Бисмарку с его великолепным политическим чутьем стоило немалых усилий убедить Вильгельма I в необходимости быть снисходительным к побежденным. «Я занимаюсь неблагодарным делом, – жаловался премьер-министр в письме жене, – подливаю воду в бурлящее вино и убеждаю, что мы не одни живем в Европе, что кроме нас здесь есть три сильных государства, которые испытывают к нам ненависть и зависть». Австрия, ослабленная и униженная, отныне была нужна Пруссии в качестве союзника: «второй рейх», который строил Бисмарк, ждало столкновение с гораздо более сильным врагом – Францией, да и перспективы отношений с Россией были неясны. Поэтому условия Пражского мира, которым закончилась «семинедельная война», оказались щадящими для Австрии. Она была исключена из Германского союза, потеряла Венецию, но, несмотря на разгром при Садовой, осталась заметной величиной в европейской политике.
Теперь перед Францем Иосифом стояла одна важнейшая проблема – внутриполитическая: сохранение единства дунайской монархии, создание гармоничного центральноевропейского государства, не отягощенного сверхзадачами установления своего господства на сопредельных территориях. В конце концов, нет худа без добра: неудачные войны 1859 и 1866 годов привели к тому, что «итальянский и немецкий национальные вопросы отныне практически перестали быть внутренним фактором существования [монархии]. Империя избавилась от тяжкого бремени, исчезла та раздвоенность и неуверенность, которую постоянно ощущали немцы Австрии, будучи… органической частью германской общности. Уход Австрии из Германии явился первой политической предпосылкой для самоидентификации австрийских немцев в качестве отдельной от Германии самостоятельной нации»[68]

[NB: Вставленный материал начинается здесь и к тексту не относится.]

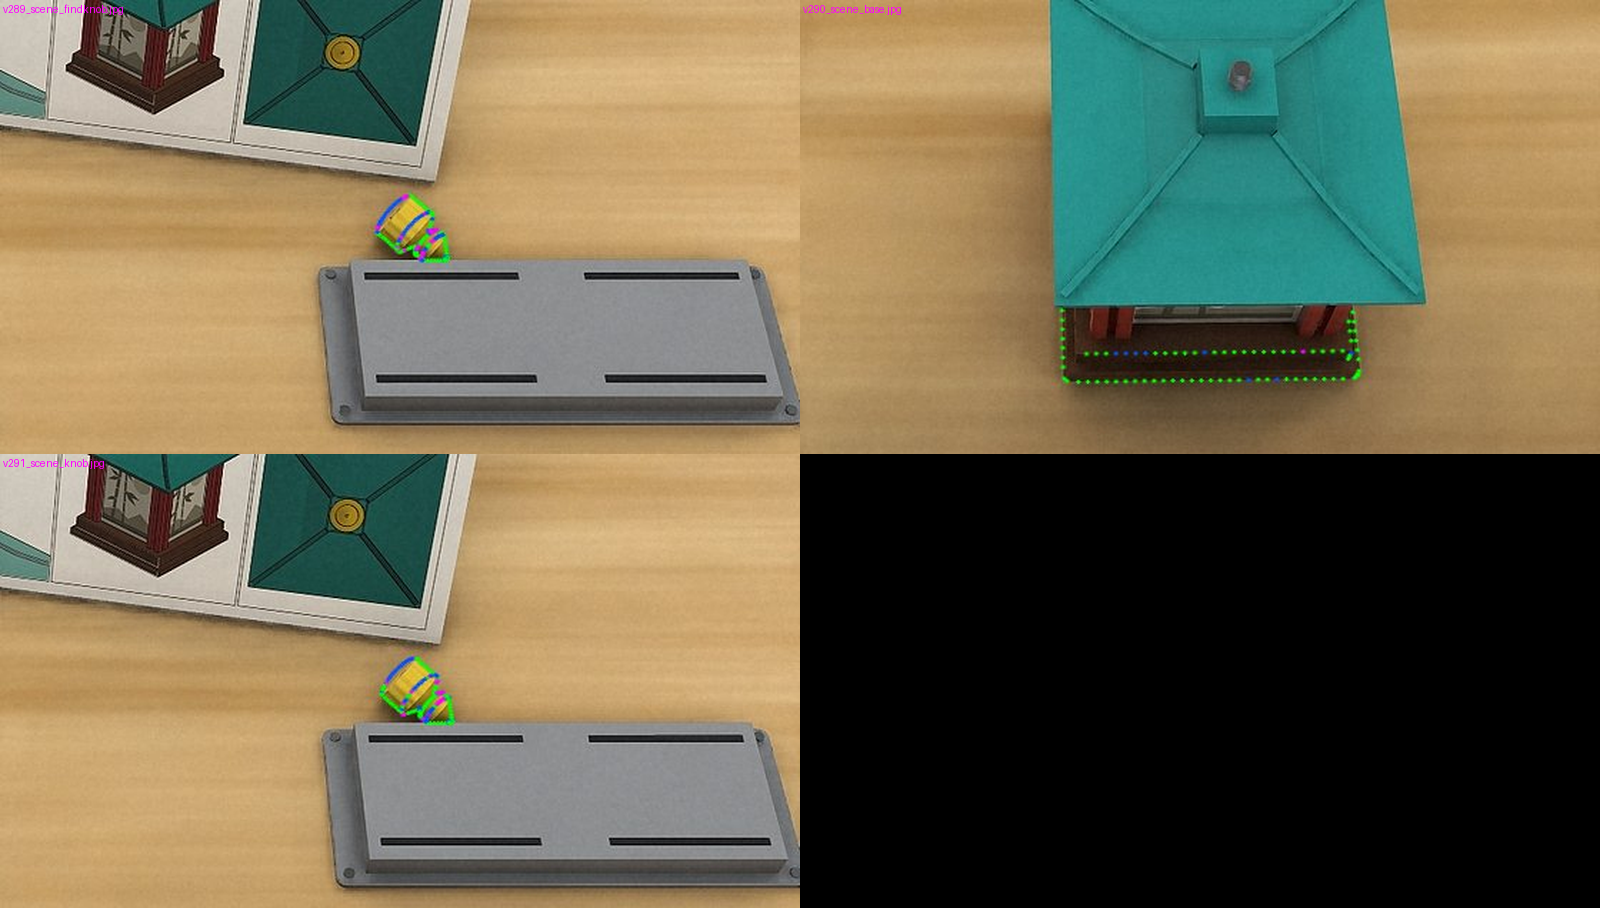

.Тем не менее поражение в «семинедельной войне» не только почти на полстолетия подорвало веру австрийских правящих кругов в боеспособность своей армии, но и породило чувство глубокого пессимизма у самого императора. Вскоре после битвы при Садовой он писал матери: «Когда весь мир против вас, когда у вас нет друзей, шансов на успех мало, но нужно… исполнить свой долг и уйти с честью». До конца своей долгой жизни Франц Иосиф I остался верен этому печальному кредо.
Венгерский компромисс
Поражение при Садовой резко изменило расстановку национальных и политических сил в Австрийской империи. Германоязычные подданные императора как бы осиротели, лишившись великогерманской «подпитки», игравшей заметную роль в их самоидентификации. Австрийские немцы – ведущий этнос западной части империи – составляли здесь не абсолютное, а относительное большинство, а потому опасались постепенного растворения среди славянских соседей. Точно в таком же положении в Венгерском королевстве уже давно находились мадьяры. Сложившаяся ситуация естественным образом подталкивала немцев и венгров к сближению. А поскольку представители обоих народов играли первую скрипку соответственно в венской и будапештской политике, соглашение между ними неизбежно должно было принять форму новой модели государственного устройства империи Габсбургов – в ущерб интересам славян и румын.
Тем не менее переговоры императора, венского правительства и мадьярских политиков оказались непростыми. Деак и его сторонники, занявшие доминирующее положение среди венгерской элиты, настаивали на восстановлении либеральных «апрельских законов» 1848 года. Франц Иосиф, в свою очередь, хотел поступиться как можно меньшим количеством властных полномочий. Впервые в политику вмешалась императрица Елизавета, питавшая к венграм глубокую симпатию, которую сохранила до конца своих дней. (Возможно, мадьярофильство Сиси объяснялось тем, что в венграх она видела естественных антиподов столь нелюбимого ею габсбургского двора). Она подталкивала императора к серьезным уступкам Будапешту и сыграла не последнюю роль в том, что главой первого правительства Венгрии после заключения компромисса стал Дьюла Андраши, к которому Елизавета была особенно расположена.